Les nouvelles directives recommandent que chez les patients présentant un AVC ischémique aigu dans les 6 à 24 heures suivant le dernier puits connu et qui présentent une occlusion de gros vaisseau dans la circulation antérieure, l’obtention d’une CTP, d’une DW-MRI ou d’une perfusion IRM est recommandée pour aider à la sélection de la thrombectomie mécanique. Cependant, ceci n’est possible qu’avec l’application stricte de l’imagerie ou d’autres critères d’éligibilité issus d’ECR montrant un bénéfice dans la sélection des patients pour la MT. L’essai DAWN a utilisé la non-concordance de l’imagerie clinique (imagerie par CTP ou DW-MRI et score NIHSS) comme critères pour sélectionner les patients présentant une LVO de la circulation antérieure pour une MT entre 6 et 24 heures après le dernier puits connu. L’essai a démontré un bénéfice fonctionnel global à 90 jours dans le groupe de traitement (score mRS de 0 à 2, 49% contre 13%, différence ajustée 33%, IC 95%, 21 à 44 ; une probabilité de supériorité supérieure à 0,999). L’essai DEFUSE 3 a utilisé la non-concordance du cœur de perfusion et la taille maximale du cœur comme critères de sélection des patients pour la MT en cas de LVO dans la circulation antérieure 6 à 16 heures après la dernière observation normale. Cet essai a également montré un bénéfice en termes de résultats à 90 jours dans le groupe traité (score mRS 0 à 2, 44,6 % contre 16,7 %, RR 2,67, IC 95 %, 1,60 à 4,48, p supérieur à 0,0001). DAWN et DEFUSE 3 sont les seuls essais montrant un bénéfice de la thrombectomie mécanique plus de 6 heures après le début des symptômes. Seuls les critères de ces essais devraient être viables pour la sélection des patients qui pourraient bénéficier de la MT. Il faut savoir que la plupart des patients impliqués dans les essais DAWN et DEFUSE 3 présentaient des occlusions de l’artère cérébrale moyenne.

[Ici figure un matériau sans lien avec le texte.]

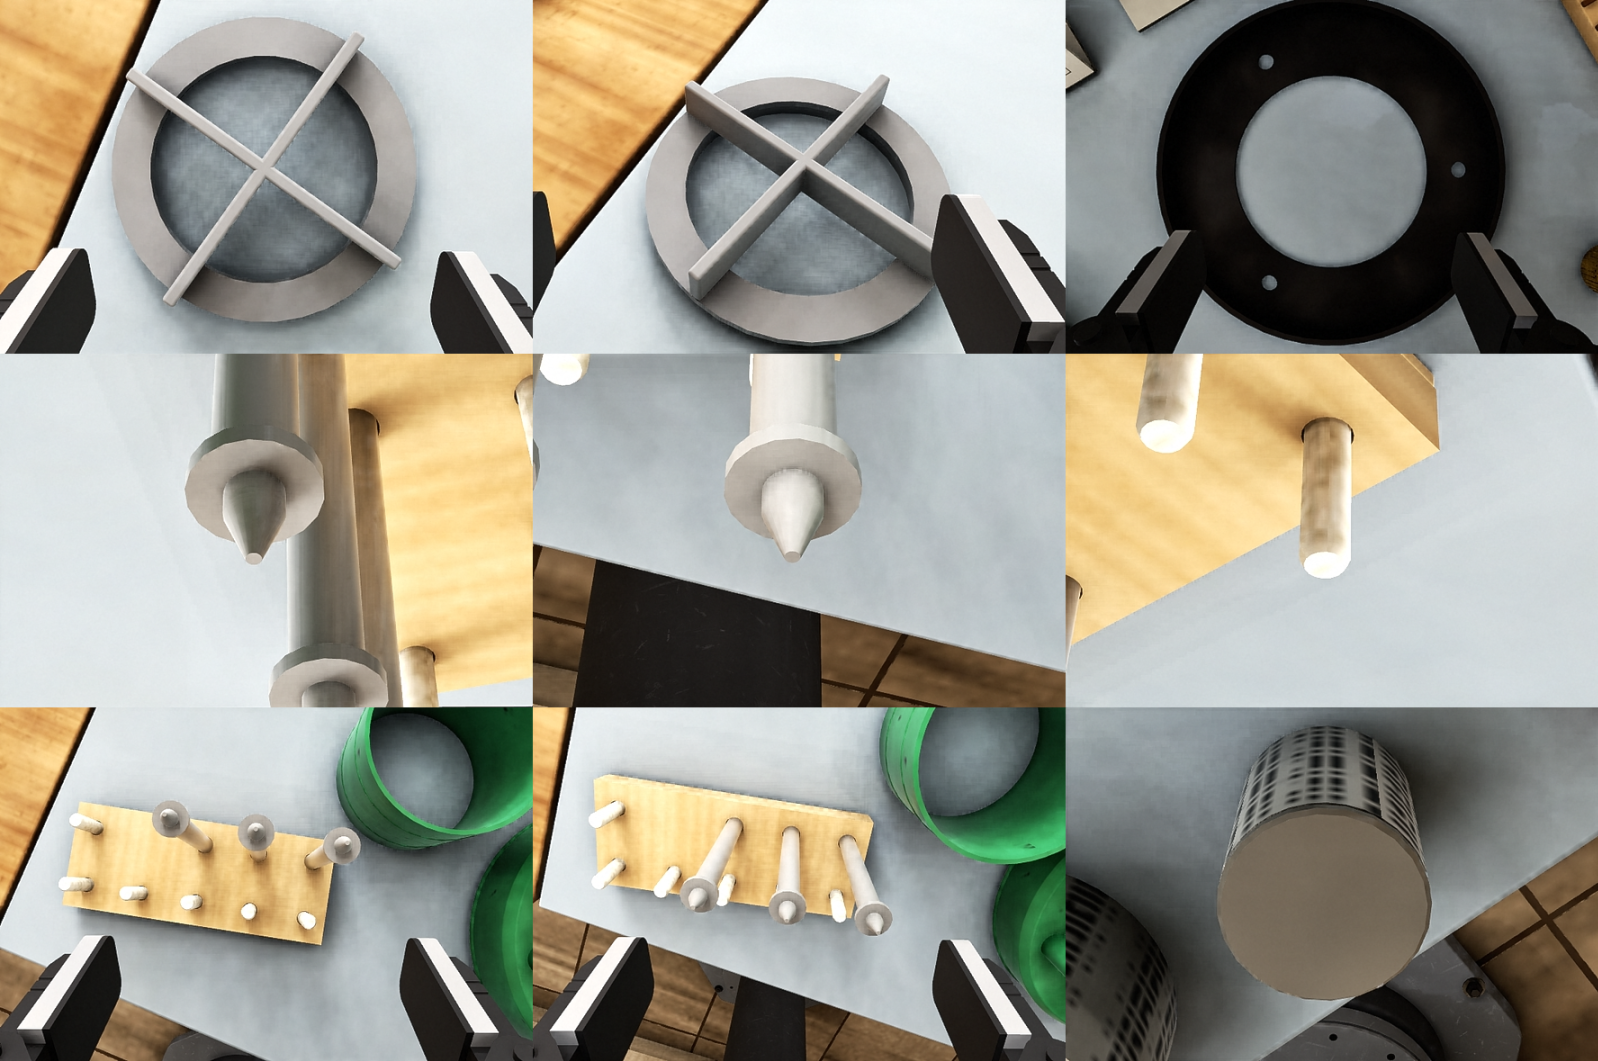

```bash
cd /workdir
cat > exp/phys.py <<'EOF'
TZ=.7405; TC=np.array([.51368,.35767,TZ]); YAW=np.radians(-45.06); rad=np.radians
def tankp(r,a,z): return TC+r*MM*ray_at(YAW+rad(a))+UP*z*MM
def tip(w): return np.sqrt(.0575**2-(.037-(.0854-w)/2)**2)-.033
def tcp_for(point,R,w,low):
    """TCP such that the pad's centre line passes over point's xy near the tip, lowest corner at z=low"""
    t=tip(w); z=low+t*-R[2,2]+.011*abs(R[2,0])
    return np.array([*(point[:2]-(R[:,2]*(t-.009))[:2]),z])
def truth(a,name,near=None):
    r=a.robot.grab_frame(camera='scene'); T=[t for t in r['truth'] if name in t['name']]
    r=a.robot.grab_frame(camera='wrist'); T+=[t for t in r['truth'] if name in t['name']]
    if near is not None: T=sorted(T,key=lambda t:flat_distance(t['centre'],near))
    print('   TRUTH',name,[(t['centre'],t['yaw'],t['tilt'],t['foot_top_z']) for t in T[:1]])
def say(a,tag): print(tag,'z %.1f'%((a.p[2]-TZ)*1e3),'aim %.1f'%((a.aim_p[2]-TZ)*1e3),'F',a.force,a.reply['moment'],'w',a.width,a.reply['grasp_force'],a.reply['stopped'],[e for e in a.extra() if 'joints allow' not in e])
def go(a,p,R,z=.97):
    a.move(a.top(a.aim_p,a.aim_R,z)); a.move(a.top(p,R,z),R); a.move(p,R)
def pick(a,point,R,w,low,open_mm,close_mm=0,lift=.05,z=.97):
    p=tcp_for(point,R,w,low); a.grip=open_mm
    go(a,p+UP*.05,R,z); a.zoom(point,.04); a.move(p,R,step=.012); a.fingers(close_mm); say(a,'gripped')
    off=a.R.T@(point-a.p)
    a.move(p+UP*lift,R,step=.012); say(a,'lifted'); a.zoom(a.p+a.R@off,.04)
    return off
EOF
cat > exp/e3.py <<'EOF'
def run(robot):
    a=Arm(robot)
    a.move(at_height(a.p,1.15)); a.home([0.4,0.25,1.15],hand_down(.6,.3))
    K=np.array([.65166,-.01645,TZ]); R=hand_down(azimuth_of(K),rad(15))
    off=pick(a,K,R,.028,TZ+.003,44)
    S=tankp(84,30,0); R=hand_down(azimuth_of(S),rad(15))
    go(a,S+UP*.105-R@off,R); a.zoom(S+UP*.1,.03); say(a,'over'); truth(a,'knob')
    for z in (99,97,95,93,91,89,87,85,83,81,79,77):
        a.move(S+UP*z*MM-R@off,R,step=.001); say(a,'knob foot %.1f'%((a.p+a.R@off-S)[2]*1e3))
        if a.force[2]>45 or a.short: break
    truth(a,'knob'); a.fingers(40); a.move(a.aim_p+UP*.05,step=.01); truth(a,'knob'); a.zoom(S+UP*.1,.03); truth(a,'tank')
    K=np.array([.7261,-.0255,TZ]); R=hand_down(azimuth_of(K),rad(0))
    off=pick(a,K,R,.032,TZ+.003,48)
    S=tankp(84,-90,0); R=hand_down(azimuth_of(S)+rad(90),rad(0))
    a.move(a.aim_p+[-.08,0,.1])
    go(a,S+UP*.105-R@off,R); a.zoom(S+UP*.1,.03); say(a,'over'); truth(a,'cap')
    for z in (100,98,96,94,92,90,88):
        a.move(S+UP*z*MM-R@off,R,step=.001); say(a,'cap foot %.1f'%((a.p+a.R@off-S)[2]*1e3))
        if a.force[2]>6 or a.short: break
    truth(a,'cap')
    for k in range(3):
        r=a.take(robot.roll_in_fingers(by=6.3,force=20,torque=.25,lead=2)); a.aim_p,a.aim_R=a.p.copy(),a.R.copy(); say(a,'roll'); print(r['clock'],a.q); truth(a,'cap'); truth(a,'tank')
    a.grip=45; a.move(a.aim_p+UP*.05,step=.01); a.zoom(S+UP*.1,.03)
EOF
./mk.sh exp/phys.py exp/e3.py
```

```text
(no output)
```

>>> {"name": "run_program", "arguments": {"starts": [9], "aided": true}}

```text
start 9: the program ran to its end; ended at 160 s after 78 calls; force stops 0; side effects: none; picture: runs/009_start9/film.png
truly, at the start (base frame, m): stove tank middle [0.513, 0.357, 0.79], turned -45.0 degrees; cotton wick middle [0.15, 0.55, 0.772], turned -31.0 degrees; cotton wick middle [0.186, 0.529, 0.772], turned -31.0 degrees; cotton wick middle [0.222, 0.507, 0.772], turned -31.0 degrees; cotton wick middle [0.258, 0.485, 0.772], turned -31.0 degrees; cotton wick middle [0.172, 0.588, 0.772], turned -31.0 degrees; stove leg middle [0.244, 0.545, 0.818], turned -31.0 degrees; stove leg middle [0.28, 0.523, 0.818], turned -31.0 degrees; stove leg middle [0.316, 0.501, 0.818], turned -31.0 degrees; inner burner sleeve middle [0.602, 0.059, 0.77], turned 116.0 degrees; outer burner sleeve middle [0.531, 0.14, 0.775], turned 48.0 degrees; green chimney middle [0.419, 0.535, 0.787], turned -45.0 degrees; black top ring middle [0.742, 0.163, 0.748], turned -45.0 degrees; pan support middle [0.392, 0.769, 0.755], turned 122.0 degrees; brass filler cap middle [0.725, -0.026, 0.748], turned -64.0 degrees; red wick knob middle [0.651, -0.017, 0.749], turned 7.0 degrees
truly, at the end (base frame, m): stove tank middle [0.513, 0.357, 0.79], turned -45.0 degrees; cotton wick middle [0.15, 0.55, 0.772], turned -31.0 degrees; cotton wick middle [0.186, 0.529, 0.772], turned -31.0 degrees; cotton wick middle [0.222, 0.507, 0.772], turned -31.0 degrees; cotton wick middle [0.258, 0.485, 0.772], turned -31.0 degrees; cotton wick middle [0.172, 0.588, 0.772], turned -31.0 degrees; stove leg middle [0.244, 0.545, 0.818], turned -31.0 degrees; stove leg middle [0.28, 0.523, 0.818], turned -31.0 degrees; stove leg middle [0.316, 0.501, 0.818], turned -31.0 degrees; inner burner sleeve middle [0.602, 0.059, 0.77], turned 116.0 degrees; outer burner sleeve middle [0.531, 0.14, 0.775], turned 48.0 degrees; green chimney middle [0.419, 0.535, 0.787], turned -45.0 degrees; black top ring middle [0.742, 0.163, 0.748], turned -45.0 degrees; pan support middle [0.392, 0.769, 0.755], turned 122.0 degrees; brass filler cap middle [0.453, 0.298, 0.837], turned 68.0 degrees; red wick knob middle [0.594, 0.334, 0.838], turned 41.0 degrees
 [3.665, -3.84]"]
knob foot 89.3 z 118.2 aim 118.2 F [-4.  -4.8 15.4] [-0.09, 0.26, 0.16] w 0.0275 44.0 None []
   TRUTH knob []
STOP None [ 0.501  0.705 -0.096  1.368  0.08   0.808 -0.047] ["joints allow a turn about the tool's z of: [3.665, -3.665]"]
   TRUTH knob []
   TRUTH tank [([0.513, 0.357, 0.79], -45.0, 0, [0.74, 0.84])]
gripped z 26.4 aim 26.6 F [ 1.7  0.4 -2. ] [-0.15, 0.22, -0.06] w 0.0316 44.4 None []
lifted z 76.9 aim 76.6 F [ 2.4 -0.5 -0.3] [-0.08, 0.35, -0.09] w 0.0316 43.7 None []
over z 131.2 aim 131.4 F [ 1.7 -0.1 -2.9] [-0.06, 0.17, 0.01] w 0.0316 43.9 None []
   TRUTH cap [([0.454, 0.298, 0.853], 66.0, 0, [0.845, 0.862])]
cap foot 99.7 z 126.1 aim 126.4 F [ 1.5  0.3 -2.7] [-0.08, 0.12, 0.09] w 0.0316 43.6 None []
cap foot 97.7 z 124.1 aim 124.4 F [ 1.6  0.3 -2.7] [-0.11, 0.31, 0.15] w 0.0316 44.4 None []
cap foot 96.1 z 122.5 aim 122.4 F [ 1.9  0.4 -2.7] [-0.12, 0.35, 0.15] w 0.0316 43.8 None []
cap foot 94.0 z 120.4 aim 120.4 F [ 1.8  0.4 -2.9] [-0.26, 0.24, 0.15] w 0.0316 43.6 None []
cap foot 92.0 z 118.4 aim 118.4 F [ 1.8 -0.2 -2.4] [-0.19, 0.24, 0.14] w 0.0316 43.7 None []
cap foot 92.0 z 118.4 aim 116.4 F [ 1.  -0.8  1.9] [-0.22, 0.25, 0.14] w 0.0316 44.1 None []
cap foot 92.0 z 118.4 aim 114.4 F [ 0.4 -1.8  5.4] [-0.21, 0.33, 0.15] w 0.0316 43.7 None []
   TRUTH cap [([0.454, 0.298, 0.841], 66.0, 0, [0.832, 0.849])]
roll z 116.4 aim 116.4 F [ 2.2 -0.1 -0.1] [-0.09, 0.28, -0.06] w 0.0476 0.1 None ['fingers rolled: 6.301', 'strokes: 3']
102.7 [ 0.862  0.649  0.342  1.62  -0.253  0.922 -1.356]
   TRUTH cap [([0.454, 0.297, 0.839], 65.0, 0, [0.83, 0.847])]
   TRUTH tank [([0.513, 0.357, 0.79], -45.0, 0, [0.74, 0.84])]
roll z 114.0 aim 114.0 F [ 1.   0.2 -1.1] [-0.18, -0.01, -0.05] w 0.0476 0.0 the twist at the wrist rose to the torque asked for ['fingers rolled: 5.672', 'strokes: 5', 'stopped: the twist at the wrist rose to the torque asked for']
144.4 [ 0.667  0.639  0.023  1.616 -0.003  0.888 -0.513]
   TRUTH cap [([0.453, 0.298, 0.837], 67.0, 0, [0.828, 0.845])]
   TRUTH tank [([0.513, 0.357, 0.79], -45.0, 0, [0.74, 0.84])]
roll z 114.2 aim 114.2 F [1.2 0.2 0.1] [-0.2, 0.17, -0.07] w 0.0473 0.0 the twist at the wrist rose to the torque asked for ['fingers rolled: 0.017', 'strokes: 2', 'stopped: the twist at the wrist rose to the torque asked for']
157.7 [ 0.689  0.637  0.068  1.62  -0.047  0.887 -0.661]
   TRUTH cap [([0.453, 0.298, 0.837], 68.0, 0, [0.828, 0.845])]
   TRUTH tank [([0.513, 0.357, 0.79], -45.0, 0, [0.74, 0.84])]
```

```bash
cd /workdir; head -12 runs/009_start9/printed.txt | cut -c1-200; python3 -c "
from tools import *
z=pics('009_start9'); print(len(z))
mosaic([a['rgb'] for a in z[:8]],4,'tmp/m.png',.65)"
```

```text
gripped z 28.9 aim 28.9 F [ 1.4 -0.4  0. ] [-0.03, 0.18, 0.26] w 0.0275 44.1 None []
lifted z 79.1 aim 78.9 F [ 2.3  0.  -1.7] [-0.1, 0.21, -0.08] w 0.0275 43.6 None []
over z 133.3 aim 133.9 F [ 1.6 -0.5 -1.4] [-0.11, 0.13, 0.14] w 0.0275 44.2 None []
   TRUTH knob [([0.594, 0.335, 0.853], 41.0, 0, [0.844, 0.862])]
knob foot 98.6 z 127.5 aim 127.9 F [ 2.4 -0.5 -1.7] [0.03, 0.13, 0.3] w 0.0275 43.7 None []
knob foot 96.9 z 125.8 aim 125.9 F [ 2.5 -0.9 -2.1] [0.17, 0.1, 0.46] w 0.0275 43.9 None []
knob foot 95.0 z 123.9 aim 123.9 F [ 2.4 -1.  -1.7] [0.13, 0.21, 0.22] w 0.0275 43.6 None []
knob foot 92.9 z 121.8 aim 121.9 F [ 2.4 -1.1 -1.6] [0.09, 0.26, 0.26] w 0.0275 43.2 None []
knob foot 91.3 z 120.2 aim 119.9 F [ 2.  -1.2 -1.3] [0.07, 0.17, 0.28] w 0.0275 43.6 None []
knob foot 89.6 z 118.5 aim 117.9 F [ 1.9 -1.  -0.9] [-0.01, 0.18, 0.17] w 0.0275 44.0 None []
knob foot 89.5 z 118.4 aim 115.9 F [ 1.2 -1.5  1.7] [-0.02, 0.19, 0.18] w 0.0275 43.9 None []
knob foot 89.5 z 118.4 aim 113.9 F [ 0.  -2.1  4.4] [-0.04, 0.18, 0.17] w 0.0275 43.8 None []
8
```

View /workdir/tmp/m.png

Au delà de la prise en charge aiguë de l’AVC, il convient d’utiliser des antihypertenseurs, une bithérapie antiplaquettaire, des anticoagulants, une endartériectomie carotidienne pour prévenir les événements récurrents. Le traitement antiplaquettaire ou les anticoagulants ne sont pas recommandés dans les 24 heures suivant l’administration d’alteplase. L’aspirine n’est pas recommandée en remplacement d’autres interventions pour l’AVC aigu. L’administration d’un inhibiteur des récepteurs de la glycoprotéine IIb/IIIa n’est pas recommandée, et une récente revue Cochrane a montré que ces agents étaient corrélés à un risque élevé d’hémorragie intracrânienne. Il est recommandé de commencer la bithérapie antiplaquettaire (aspirine et clopidogrel) dans les 24 heures pendant 21 jours chez les patients ayant subi un AVC mineur pour une prévention secondaire précoce de l’AVC. L’essai CHANCE a montré que l’issue primaire d’un AVC récurrent à 90 jours favorisait la bithérapie antiplaquettaire par rapport à l’aspirine seule (HR 0,68 ; IC 95 %, 0,57 à 0,81, p<0,0001). Il n’est pas recommandé de préférer le ticagrelor à l’aspirine dans le traitement de l’AVC aigu. Selon l’essai SOCRATES, dont le critère principal est le temps écoulé jusqu’à 90 jours avant le critère composite d’accident vasculaire cérébral, d’infarctus du myocarde ou de décès, le ticagrelor ne s’est pas avéré supérieur à l’aspirine (HR 0,89, IC à 95 %, 0,78-1,01 ; p=0,07). Cependant, le ticagrelor est une alternative raisonnable chez les patients présentant une contre-indication à l’aspirine. L’efficacité du tirofiban et de l’eptifibatide est actuellement inconnue.

L’optimisation des facteurs de risque est essentielle pour la prévention secondaire des AVC afin d’améliorer les résultats de l’événement principal.